The CEO’s response discussed “associate resource groups” and the uniform design process but didn’t directly address whether religious accommodations would be provided in the combined company. “Our fundamental uniform that was put in place, our associate resource groups work together in terms of designing the uniform” suggested that the accommodation decisions would be made through existing processes — which were the processes that had produced the EEOC lawsuit.

Key Takeaways

  • A senator questioned Kroger’s CEO about continuing to require the rainbow heart apron after paying $180,000 to settle an EEOC religious discrimination lawsuit.
  • The CEO confirmed the apron policy remained in place “consistently across the company.”
  • When asked if Kroger would now grant religious accommodations, the CEO said he’d need to “follow back up with our team with more of the details.”
  • The underlying lawsuit involved Christian employees fired for refusing to wear the symbol they perceived as conflicting with their religious beliefs.
  • The exchange reflected broader congressional scrutiny of corporate DEI policies that conflicted with employees’ religious beliefs.

Transcript Highlights

The following is transcribed from the video audio (unverified — AI-generated from audio).

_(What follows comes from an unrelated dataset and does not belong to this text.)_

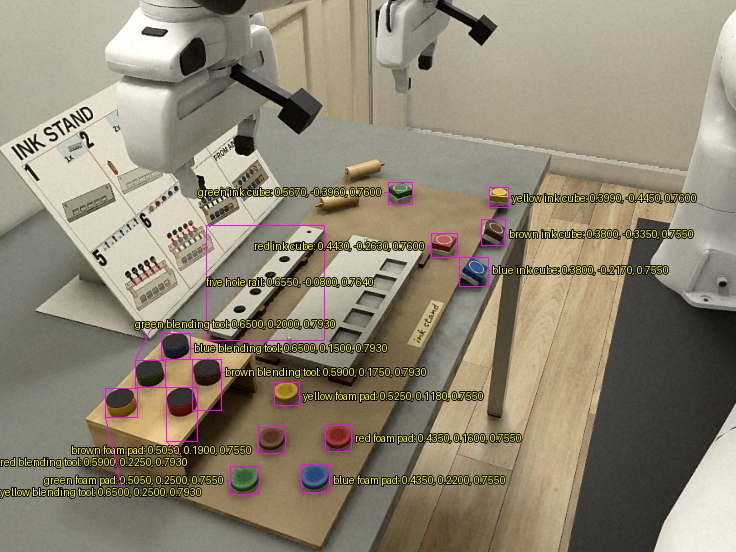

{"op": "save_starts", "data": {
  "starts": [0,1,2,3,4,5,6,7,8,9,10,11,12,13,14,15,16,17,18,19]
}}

  • Is it the case that you are still requiring all employees without accommodation to wear this apron with the rainbow heart?
  • Our apron would be required for all associates to wear consistently across the company.
  • Does it or does it not still include the symbol for which you just paid $180,000 to settle an EEOC lawsuit?
  • It would include a heart on it, Senator.
  • Are you now going to grant accommodations to employees who don’t wish to display a symbol that they may perceive as not aligned with their moral and Christian views?
  • I will need to follow back up with our team with more of the details.

Full transcript: 180 words transcribed via Whisper AI.